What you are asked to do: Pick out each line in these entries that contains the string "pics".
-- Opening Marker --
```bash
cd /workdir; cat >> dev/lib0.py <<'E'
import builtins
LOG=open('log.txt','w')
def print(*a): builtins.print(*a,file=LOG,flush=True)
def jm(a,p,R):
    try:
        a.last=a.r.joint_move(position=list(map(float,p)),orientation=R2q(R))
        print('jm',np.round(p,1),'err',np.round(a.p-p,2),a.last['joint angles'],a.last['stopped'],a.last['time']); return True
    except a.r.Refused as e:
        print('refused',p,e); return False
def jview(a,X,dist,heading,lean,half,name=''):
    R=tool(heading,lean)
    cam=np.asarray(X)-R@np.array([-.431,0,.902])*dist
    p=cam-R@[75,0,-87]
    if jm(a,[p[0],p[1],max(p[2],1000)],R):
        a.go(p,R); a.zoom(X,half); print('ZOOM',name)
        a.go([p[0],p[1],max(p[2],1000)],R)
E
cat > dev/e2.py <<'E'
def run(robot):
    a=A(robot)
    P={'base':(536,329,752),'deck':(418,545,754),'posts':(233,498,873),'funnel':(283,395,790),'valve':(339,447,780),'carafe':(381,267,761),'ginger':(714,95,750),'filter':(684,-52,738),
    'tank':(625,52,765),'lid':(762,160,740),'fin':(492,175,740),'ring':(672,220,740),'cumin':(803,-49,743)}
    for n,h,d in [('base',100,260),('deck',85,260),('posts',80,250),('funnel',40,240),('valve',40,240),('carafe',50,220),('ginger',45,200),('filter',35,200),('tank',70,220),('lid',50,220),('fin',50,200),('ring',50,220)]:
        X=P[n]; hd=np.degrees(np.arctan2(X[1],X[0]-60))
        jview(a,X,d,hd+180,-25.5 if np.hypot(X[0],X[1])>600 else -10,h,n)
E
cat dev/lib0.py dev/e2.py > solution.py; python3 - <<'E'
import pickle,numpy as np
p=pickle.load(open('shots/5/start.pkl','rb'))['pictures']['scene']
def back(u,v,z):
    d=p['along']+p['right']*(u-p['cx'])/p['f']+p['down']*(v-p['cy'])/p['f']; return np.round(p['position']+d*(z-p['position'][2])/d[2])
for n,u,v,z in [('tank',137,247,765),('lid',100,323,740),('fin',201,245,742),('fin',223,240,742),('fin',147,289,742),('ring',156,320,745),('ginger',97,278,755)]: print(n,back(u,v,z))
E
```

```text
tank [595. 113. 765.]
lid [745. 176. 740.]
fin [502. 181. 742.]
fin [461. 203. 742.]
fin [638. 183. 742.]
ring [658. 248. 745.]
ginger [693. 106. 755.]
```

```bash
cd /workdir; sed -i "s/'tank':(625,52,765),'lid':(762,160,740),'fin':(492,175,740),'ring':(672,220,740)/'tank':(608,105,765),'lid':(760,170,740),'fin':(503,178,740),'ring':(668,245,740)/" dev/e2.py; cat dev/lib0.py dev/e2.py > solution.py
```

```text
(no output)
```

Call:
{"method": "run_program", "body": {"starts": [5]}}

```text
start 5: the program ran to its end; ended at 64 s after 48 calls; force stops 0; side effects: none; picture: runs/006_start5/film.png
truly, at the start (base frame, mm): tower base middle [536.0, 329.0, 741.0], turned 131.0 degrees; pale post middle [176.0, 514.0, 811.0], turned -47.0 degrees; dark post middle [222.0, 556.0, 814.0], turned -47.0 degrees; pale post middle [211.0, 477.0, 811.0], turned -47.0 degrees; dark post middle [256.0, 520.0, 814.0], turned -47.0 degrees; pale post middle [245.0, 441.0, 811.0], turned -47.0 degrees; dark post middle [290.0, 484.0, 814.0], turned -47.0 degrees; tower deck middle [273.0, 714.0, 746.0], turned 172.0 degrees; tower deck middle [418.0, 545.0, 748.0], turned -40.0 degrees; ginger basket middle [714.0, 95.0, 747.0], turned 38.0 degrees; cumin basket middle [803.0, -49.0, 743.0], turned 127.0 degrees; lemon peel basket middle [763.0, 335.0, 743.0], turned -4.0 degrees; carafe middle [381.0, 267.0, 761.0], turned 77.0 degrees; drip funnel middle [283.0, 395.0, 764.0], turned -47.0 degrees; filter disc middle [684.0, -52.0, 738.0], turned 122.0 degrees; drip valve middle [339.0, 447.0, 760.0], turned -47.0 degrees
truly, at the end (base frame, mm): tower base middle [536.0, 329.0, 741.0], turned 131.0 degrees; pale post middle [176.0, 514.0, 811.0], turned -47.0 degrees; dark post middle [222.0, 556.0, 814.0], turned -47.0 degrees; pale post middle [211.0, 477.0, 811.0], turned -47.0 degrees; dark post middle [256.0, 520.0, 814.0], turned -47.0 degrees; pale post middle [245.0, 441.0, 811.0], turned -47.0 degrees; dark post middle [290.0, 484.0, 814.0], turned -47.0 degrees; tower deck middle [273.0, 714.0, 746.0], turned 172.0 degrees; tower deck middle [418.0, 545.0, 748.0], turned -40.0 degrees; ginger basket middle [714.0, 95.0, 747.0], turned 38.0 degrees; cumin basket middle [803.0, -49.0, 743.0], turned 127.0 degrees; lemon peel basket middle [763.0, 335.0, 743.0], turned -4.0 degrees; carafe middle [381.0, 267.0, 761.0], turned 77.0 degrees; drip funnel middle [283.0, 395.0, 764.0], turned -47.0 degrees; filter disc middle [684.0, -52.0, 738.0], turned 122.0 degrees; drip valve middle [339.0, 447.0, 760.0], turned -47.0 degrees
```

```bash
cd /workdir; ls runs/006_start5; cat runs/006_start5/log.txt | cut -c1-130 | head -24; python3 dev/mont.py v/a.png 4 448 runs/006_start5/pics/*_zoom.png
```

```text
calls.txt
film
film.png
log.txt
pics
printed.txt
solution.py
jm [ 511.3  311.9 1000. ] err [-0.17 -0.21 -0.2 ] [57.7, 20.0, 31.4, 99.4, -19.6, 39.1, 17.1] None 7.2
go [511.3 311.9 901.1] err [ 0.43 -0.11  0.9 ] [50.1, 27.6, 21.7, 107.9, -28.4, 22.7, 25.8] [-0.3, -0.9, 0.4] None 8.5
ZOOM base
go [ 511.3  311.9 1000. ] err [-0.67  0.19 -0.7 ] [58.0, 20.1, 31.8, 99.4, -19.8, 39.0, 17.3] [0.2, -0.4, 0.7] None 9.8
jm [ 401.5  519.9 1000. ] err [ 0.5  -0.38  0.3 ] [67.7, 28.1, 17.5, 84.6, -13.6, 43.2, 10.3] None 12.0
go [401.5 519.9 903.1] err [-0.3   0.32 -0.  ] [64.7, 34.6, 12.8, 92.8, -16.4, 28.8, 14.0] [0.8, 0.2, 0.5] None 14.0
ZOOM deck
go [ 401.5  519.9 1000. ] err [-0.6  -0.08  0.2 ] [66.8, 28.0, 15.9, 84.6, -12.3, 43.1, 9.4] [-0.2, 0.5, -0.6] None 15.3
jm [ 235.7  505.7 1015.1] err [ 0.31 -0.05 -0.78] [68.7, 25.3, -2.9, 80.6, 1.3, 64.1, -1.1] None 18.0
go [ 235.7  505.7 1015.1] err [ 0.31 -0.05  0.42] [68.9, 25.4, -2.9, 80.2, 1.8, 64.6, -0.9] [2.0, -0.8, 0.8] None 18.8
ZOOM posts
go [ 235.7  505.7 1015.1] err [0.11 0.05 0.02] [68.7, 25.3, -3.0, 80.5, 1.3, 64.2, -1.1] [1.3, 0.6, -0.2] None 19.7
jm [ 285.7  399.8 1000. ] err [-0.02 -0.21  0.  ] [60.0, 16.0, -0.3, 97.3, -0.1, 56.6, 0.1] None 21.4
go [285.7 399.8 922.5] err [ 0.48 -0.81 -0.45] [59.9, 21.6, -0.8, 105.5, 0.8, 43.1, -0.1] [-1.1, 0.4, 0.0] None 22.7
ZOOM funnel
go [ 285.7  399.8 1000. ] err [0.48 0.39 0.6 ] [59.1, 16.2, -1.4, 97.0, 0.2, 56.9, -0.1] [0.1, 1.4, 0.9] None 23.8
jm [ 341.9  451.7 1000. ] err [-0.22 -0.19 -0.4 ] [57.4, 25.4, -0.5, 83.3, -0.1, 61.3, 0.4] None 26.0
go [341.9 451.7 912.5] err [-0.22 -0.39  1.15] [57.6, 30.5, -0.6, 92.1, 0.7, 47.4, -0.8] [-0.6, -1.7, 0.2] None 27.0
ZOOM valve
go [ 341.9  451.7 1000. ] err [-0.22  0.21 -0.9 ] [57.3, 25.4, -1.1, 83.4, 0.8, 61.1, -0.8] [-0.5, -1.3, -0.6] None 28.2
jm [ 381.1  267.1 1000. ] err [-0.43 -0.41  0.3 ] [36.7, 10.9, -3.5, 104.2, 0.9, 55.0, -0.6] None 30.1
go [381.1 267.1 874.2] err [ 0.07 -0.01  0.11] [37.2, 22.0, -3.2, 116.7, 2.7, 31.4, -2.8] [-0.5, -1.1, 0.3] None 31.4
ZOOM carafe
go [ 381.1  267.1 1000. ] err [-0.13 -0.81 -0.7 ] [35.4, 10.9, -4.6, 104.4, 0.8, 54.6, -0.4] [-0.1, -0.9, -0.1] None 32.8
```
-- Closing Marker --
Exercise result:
cd /workdir; ls runs/006_start5; cat runs/006_start5/log.txt | cut -c1-130 | head -24; python3 dev/mont.py v/a.png 4 448 runs/006_start5/pics/*_zoom.png
pics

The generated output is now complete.